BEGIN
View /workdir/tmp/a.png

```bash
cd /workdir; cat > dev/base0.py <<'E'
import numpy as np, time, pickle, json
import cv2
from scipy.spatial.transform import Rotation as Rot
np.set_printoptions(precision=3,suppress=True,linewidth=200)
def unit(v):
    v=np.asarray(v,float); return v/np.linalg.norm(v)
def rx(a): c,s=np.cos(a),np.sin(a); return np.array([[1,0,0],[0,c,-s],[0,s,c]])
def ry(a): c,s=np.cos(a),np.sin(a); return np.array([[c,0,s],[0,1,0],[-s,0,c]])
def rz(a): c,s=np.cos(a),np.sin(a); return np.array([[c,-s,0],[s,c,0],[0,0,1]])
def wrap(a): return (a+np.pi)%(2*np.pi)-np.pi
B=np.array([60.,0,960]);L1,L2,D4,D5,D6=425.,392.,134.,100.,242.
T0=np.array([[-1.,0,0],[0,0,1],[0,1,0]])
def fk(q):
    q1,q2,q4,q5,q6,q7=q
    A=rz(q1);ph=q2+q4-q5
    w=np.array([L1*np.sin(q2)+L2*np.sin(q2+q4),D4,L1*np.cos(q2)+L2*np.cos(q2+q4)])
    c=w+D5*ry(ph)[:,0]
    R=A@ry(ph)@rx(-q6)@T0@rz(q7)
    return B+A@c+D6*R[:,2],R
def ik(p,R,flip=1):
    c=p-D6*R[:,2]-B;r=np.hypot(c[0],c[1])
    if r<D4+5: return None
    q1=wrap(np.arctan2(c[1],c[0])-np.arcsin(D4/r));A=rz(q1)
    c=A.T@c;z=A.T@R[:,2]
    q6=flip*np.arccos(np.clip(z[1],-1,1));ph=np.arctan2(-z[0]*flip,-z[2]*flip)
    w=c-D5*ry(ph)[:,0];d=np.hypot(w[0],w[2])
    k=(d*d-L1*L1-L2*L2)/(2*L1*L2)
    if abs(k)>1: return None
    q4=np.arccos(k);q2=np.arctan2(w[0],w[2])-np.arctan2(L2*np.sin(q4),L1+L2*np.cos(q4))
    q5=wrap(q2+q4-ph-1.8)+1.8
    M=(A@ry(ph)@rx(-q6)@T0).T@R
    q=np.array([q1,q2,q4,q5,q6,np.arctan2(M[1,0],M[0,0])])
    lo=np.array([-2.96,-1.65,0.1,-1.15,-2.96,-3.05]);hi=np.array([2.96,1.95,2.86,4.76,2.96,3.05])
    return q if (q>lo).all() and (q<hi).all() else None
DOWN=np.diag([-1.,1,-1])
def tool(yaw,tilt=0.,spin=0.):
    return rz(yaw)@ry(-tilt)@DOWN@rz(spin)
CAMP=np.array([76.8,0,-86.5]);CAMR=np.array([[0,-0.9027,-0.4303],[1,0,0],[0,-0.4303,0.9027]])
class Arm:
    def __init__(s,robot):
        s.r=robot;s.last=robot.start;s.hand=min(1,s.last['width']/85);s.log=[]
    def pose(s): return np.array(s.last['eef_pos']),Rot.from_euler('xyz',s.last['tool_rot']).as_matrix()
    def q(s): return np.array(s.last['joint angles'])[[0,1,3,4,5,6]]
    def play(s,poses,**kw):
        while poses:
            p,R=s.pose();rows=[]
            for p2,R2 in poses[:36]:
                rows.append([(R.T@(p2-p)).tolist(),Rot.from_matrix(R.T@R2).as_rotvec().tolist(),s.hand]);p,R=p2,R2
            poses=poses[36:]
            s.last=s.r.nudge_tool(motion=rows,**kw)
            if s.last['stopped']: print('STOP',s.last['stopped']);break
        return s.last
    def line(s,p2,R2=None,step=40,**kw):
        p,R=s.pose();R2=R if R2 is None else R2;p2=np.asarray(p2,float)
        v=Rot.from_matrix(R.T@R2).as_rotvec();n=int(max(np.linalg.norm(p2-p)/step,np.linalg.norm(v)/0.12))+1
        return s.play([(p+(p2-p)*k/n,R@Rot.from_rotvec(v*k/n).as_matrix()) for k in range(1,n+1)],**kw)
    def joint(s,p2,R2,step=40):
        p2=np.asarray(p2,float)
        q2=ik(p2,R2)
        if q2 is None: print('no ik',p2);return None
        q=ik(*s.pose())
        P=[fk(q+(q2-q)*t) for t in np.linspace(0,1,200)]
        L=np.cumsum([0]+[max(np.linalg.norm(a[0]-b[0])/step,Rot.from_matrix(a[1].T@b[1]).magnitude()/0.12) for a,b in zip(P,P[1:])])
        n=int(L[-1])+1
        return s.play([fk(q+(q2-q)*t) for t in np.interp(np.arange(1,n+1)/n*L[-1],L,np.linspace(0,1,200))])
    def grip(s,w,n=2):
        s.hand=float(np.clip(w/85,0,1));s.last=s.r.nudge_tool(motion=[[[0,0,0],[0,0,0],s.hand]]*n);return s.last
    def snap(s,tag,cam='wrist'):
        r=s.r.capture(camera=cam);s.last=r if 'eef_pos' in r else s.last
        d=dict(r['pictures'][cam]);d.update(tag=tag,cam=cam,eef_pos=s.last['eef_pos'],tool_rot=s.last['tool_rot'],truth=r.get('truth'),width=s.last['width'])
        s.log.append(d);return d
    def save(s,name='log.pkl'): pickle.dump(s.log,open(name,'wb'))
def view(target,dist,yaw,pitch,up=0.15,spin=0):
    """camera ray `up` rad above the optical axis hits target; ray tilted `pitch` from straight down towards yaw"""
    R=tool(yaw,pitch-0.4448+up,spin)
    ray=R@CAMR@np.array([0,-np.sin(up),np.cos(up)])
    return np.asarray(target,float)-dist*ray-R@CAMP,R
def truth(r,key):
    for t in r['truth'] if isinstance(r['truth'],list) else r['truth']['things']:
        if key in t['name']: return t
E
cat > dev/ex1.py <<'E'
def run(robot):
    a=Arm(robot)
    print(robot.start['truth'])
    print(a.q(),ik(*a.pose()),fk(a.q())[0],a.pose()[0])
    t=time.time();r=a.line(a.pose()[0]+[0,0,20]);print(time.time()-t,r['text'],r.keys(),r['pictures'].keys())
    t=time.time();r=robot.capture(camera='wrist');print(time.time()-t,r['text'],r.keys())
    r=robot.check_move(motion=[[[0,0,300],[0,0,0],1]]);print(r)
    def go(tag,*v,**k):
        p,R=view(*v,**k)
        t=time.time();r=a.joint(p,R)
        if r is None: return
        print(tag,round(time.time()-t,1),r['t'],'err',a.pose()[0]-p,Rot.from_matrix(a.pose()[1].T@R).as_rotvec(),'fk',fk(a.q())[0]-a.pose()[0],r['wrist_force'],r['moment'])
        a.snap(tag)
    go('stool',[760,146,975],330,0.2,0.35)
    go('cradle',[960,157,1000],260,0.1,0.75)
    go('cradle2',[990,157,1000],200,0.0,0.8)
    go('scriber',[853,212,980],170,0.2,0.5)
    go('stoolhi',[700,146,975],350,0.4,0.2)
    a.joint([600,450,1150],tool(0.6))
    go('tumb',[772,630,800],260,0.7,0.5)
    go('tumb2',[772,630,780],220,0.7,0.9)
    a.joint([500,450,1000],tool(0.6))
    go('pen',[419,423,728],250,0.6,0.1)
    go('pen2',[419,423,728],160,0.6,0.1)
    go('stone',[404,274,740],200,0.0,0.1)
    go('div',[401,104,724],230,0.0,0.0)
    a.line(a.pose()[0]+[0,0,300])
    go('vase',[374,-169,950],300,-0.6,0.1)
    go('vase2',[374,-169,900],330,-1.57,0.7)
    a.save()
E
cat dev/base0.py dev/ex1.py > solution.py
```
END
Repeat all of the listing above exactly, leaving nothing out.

View /workdir/tmp/a.png

```bash
cd /workdir; cat > dev/base0.py <<'E'
import numpy as np, time, pickle, json
import cv2
from scipy.spatial.transform import Rotation as Rot
np.set_printoptions(precision=3,suppress=True,linewidth=200)
def unit(v):
    v=np.asarray(v,float); return v/np.linalg.norm(v)
def rx(a): c,s=np.cos(a),np.sin(a); return np.array([[1,0,0],[0,c,-s],[0,s,c]])
def ry(a): c,s=np.cos(a),np.sin(a); return np.array([[c,0,s],[0,1,0],[-s,0,c]])
def rz(a): c,s=np.cos(a),np.sin(a); return np.array([[c,-s,0],[s,c,0],[0,0,1]])
def wrap(a): return (a+np.pi)%(2*np.pi)-np.pi
B=np.array([60.,0,960]);L1,L2,D4,D5,D6=425.,392.,134.,100.,242.
T0=np.array([[-1.,0,0],[0,0,1],[0,1,0]])
def fk(q):
    q1,q2,q4,q5,q6,q7=q
    A=rz(q1);ph=q2+q4-q5
    w=np.array([L1*np.sin(q2)+L2*np.sin(q2+q4),D4,L1*np.cos(q2)+L2*np.cos(q2+q4)])
    c=w+D5*ry(ph)[:,0]
    R=A@ry(ph)@rx(-q6)@T0@rz(q7)
    return B+A@c+D6*R[:,2],R
def ik(p,R,flip=1):
    c=p-D6*R[:,2]-B;r=np.hypot(c[0],c[1])
    if r<D4+5: return None
    q1=wrap(np.arctan2(c[1],c[0])-np.arcsin(D4/r));A=rz(q1)
    c=A.T@c;z=A.T@R[:,2]
    q6=flip*np.arccos(np.clip(z[1],-1,1));ph=np.arctan2(-z[0]*flip,-z[2]*flip)
    w=c-D5*ry(ph)[:,0];d=np.hypot(w[0],w[2])
    k=(d*d-L1*L1-L2*L2)/(2*L1*L2)
    if abs(k)>1: return None
    q4=np.arccos(k);q2=np.arctan2(w[0],w[2])-np.arctan2(L2*np.sin(q4),L1+L2*np.cos(q4))
    q5=wrap(q2+q4-ph-1.8)+1.8
    M=(A@ry(ph)@rx(-q6)@T0).T@R
    q=np.array([q1,q2,q4,q5,q6,np.arctan2(M[1,0],M[0,0])])
    lo=np.array([-2.96,-1.65,0.1,-1.15,-2.96,-3.05]);hi=np.array([2.96,1.95,2.86,4.76,2.96,3.05])
    return q if (q>lo).all() and (q<hi).all() else None
DOWN=np.diag([-1.,1,-1])
def tool(yaw,tilt=0.,spin=0.):
    return rz(yaw)@ry(-tilt)@DOWN@rz(spin)
CAMP=np.array([76.8,0,-86.5]);CAMR=np.array([[0,-0.9027,-0.4303],[1,0,0],[0,-0.4303,0.9027]])
class Arm:
    def __init__(s,robot):
        s.r=robot;s.last=robot.start;s.hand=min(1,s.last['width']/85);s.log=[]
    def pose(s): return np.array(s.last['eef_pos']),Rot.from_euler('xyz',s.last['tool_rot']).as_matrix()
    def q(s): return np.array(s.last['joint angles'])[[0,1,3,4,5,6]]
    def play(s,poses,**kw):
        while poses:
            p,R=s.pose();rows=[]
            for p2,R2 in poses[:36]:
                rows.append([(R.T@(p2-p)).tolist(),Rot.from_matrix(R.T@R2).as_rotvec().tolist(),s.hand]);p,R=p2,R2
            poses=poses[36:]
            s.last=s.r.nudge_tool(motion=rows,**kw)
            if s.last['stopped']: print('STOP',s.last['stopped']);break
        return s.last
    def line(s,p2,R2=None,step=40,**kw):
        p,R=s.pose();R2=R if R2 is None else R2;p2=np.asarray(p2,float)
        v=Rot.from_matrix(R.T@R2).as_rotvec();n=int(max(np.linalg.norm(p2-p)/step,np.linalg.norm(v)/0.12))+1
        return s.play([(p+(p2-p)*k/n,R@Rot.from_rotvec(v*k/n).as_matrix()) for k in range(1,n+1)],**kw)
    def joint(s,p2,R2,step=40):
        p2=np.asarray(p2,float)
        q2=ik(p2,R2)
        if q2 is None: print('no ik',p2);return None
        q=ik(*s.pose())
        P=[fk(q+(q2-q)*t) for t in np.linspace(0,1,200)]
        L=np.cumsum([0]+[max(np.linalg.norm(a[0]-b[0])/step,Rot.from_matrix(a[1].T@b[1]).magnitude()/0.12) for a,b in zip(P,P[1:])])
        n=int(L[-1])+1
        return s.play([fk(q+(q2-q)*t) for t in np.interp(np.arange(1,n+1)/n*L[-1],L,np.linspace(0,1,200))])
    def grip(s,w,n=2):
        s.hand=float(np.clip(w/85,0,1));s.last=s.r.nudge_tool(motion=[[[0,0,0],[0,0,0],s.hand]]*n);return s.last
    def snap(s,tag,cam='wrist'):
        r=s.r.capture(camera=cam);s.last=r if 'eef_pos' in r else s.last
        d=dict(r['pictures'][cam]);d.update(tag=tag,cam=cam,eef_pos=s.last['eef_pos'],tool_rot=s.last['tool_rot'],truth=r.get('truth'),width=s.last['width'])
        s.log.append(d);return d
    def save(s,name='log.pkl'): pickle.dump(s.log,open(name,'wb'))
def view(target,dist,yaw,pitch,up=0.15,spin=0):
    """camera ray `up` rad above the optical axis hits target; ray tilted `pitch` from straight down towards yaw"""
    R=tool(yaw,pitch-0.4448+up,spin)
    ray=R@CAMR@np.array([0,-np.sin(up),np.cos(up)])
    return np.asarray(target,float)-dist*ray-R@CAMP,R
def truth(r,key):
    for t in r['truth'] if isinstance(r['truth'],list) else r['truth']['things']:
        if key in t['name']: return t
E
cat > dev/ex1.py <<'E'
def run(robot):
    a=Arm(robot)
    print(robot.start['truth'])
    print(a.q(),ik(*a.pose()),fk(a.q())[0],a.pose()[0])
    t=time.time();r=a.line(a.pose()[0]+[0,0,20]);print(time.time()-t,r['text'],r.keys(),r['pictures'].keys())
    t=time.time();r=robot.capture(camera='wrist');print(time.time()-t,r['text'],r.keys())
    r=robot.check_move(motion=[[[0,0,300],[0,0,0],1]]);print(r)
    def go(tag,*v,**k):
        p,R=view(*v,**k)
        t=time.time();r=a.joint(p,R)
        if r is None: return
        print(tag,round(time.time()-t,1),r['t'],'err',a.pose()[0]-p,Rot.from_matrix(a.pose()[1].T@R).as_rotvec(),'fk',fk(a.q())[0]-a.pose()[0],r['wrist_force'],r['moment'])
        a.snap(tag)
    go('stool',[760,146,975],330,0.2,0.35)
    go('cradle',[960,157,1000],260,0.1,0.75)
    go('cradle2',[990,157,1000],200,0.0,0.8)
    go('scriber',[853,212,980],170,0.2,0.5)
    go('stoolhi',[700,146,975],350,0.4,0.2)
    a.joint([600,450,1150],tool(0.6))
    go('tumb',[772,630,800],260,0.7,0.5)
    go('tumb2',[772,630,780],220,0.7,0.9)
    a.joint([500,450,1000],tool(0.6))
    go('pen',[419,423,728],250,0.6,0.1)
    go('pen2',[419,423,728],160,0.6,0.1)
    go('stone',[404,274,740],200,0.0,0.1)
    go('div',[401,104,724],230,0.0,0.0)
    a.line(a.pose()[0]+[0,0,300])
    go('vase',[374,-169,950],300,-0.6,0.1)
    go('vase2',[374,-169,900],330,-1.57,0.7)
    a.save()
E
cat dev/base0.py dev/ex1.py > solution.py
```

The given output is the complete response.